At low cyclic AMP levels, catalytic subunits are bound to a regulatory subunit dimer and are inactive. As the concentration of cAMP increases to ~10nM and above it binds to the regulatory subunits, which gives way to an allosteric change in conformation which causes unleashing of the catalytic subunits. Free catalytic subunits are active and begin to phosphorylate their targets.
Glycogen is the polysarccharide of glucose. It serves as short term energy storage in animal cells. Glucose is a monosaccharide, an important carbohydrate in biology. It is used by the cell as a source of energy and as an metabolic intermediate.
Phosphorylase catalyzes the interconversion of glycogen and glucose-1-phosphate by the reaction,
Glycogen + Pi --> Glycogen + glucose-1-phosphate
where glucose-1-phosphate is then converted to glucose-6-phosphate by phosphoglucomutase, since the glucose-1-phosphate isomer cannot be metabolize easily, whereas the glucose-6-phosphate acts as fuel for glycolysis and pentose phosphate pathway.
Phosphorylase activity is regulated by reversible phosphorylation. Phosphorylase a is the active form, while phosphorylase b is inactive.

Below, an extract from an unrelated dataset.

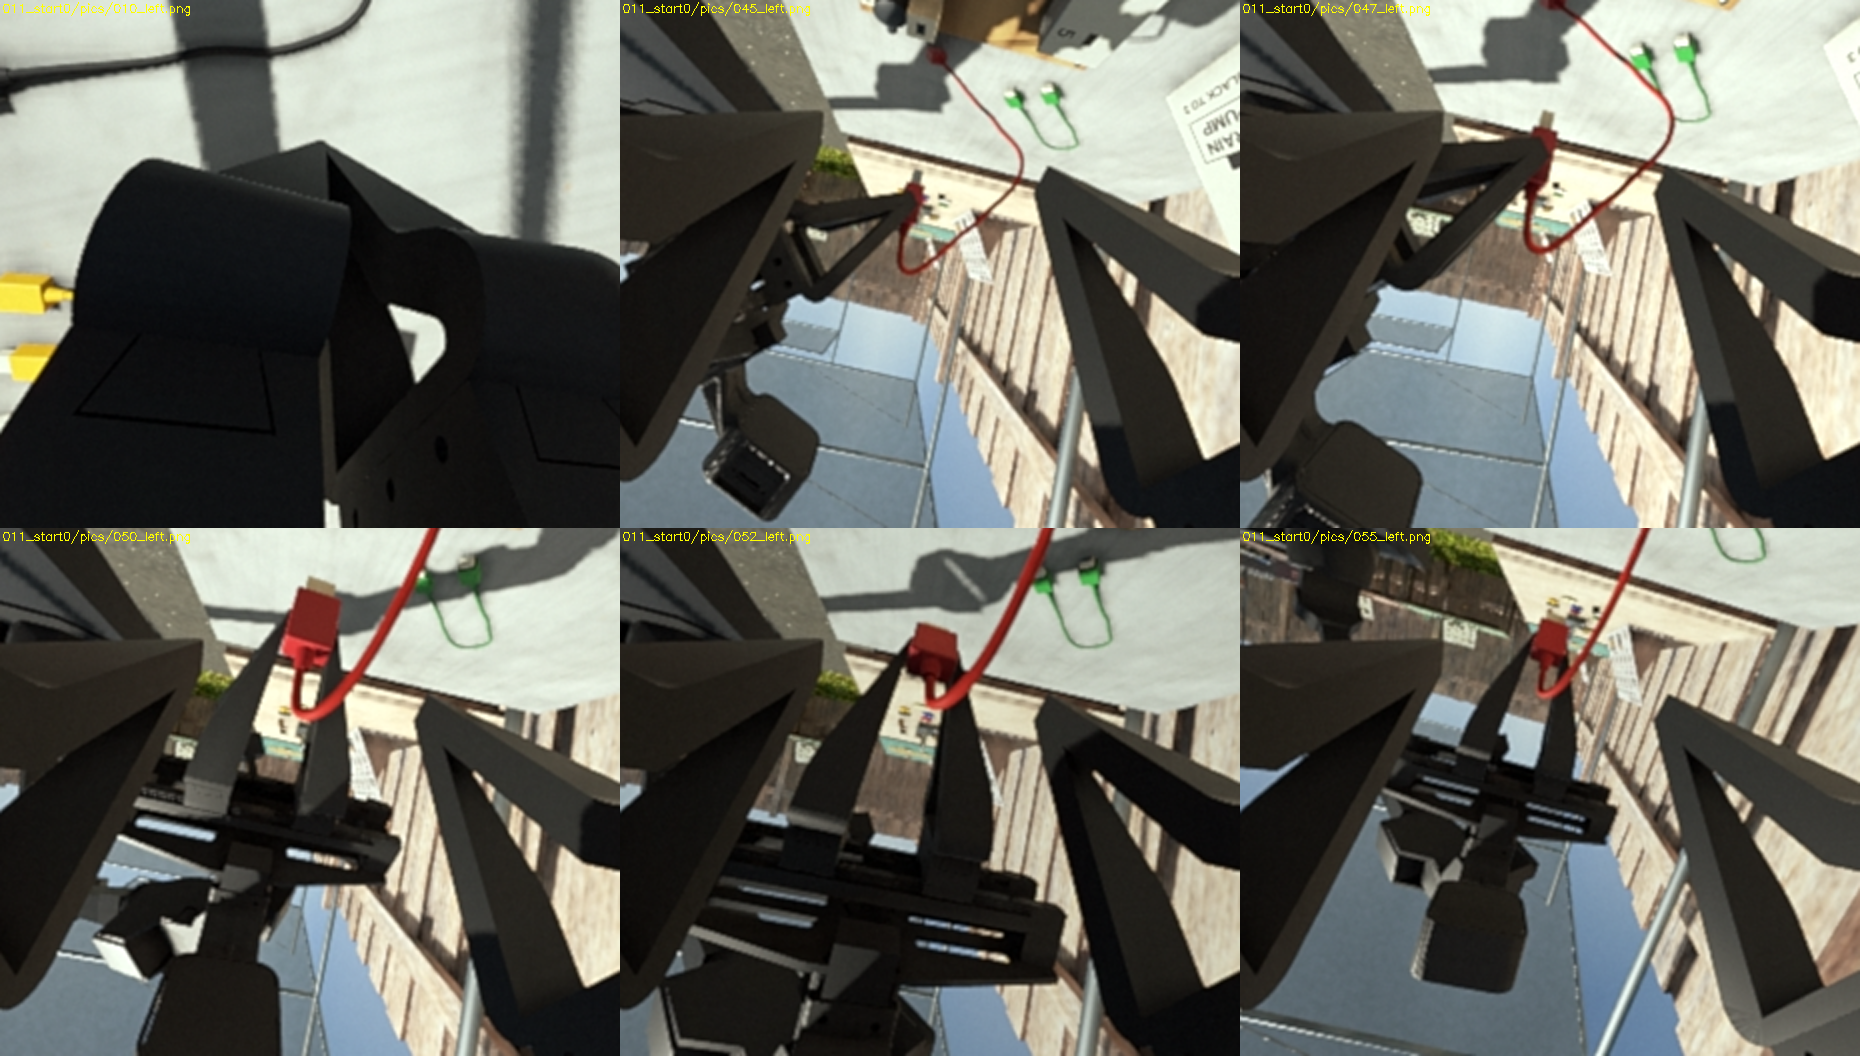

Metabolic Disorders Caused by Defective Enzymes Controlling PhosphorylationEdit
An example of a metabolic disease caused by defective enzymes is Lafora disease. Lafora disease, named after Dr. Gonzalo Lafora, is a metabolic disorder that is caused by defective enzymes that controls phosphorylation. It is a neurodegenerative disease caused by insoluble glucan accumulating in the cytoplasm. Glucan is a type of complex carbohydrate that is made up of glucose linked together by glycosidic bonds. Lafora disease not only causes epilepsy, but also progressive central nervous system degenerations. This ultimately results in the death of the patient. It is thought that the compilation of cytoplasmic lipid bodies (LB) trigger neuronal cell death and seizures.
It is recognized that in almost half of Lafora disease cases, the EPM2A (epilepsy, progressive myoclonus 2A) gene is mutated. The EPM2A gene encodes the bimodular protein called laforin. Laforin is associated with regulating glycogen metabolism. Glycogen stores long-term energy. Furthermore, about 20% if Lafora disease cases are a result of mutations in EPM2B (epilepsy, progressive myoclonus 2B), which encodes the protein called malin. Malin is associated with the binding, ubiquitylating, and promoting the degradation of laforin.
It is determined that insoluble glucan accumulating in the cytoplasm causes Lafora disease, although the molecular cause of this disease is still unknown. This is due to the fact that the function of laforin is obscure because its substrate is still unidentified. There are various hypotheses, but one prominent hypothesis is that laforin dephosphorylates glycogen molecules as they are synthesized. Without laforin, glycogen metabolism results in a slightly more phosphorylated glucan and would eventually lead to a Lafora body. Another hypothesis is that laforin recruits malin to the site of glycogen synthesis. Malin regulates the synthesis of glycogen by ubiquitylating protein targeting to glycogen (PTG), glycogen synthase (GS), glycogen debranching enzyme (GDE), and laforin to inhibit LB formation.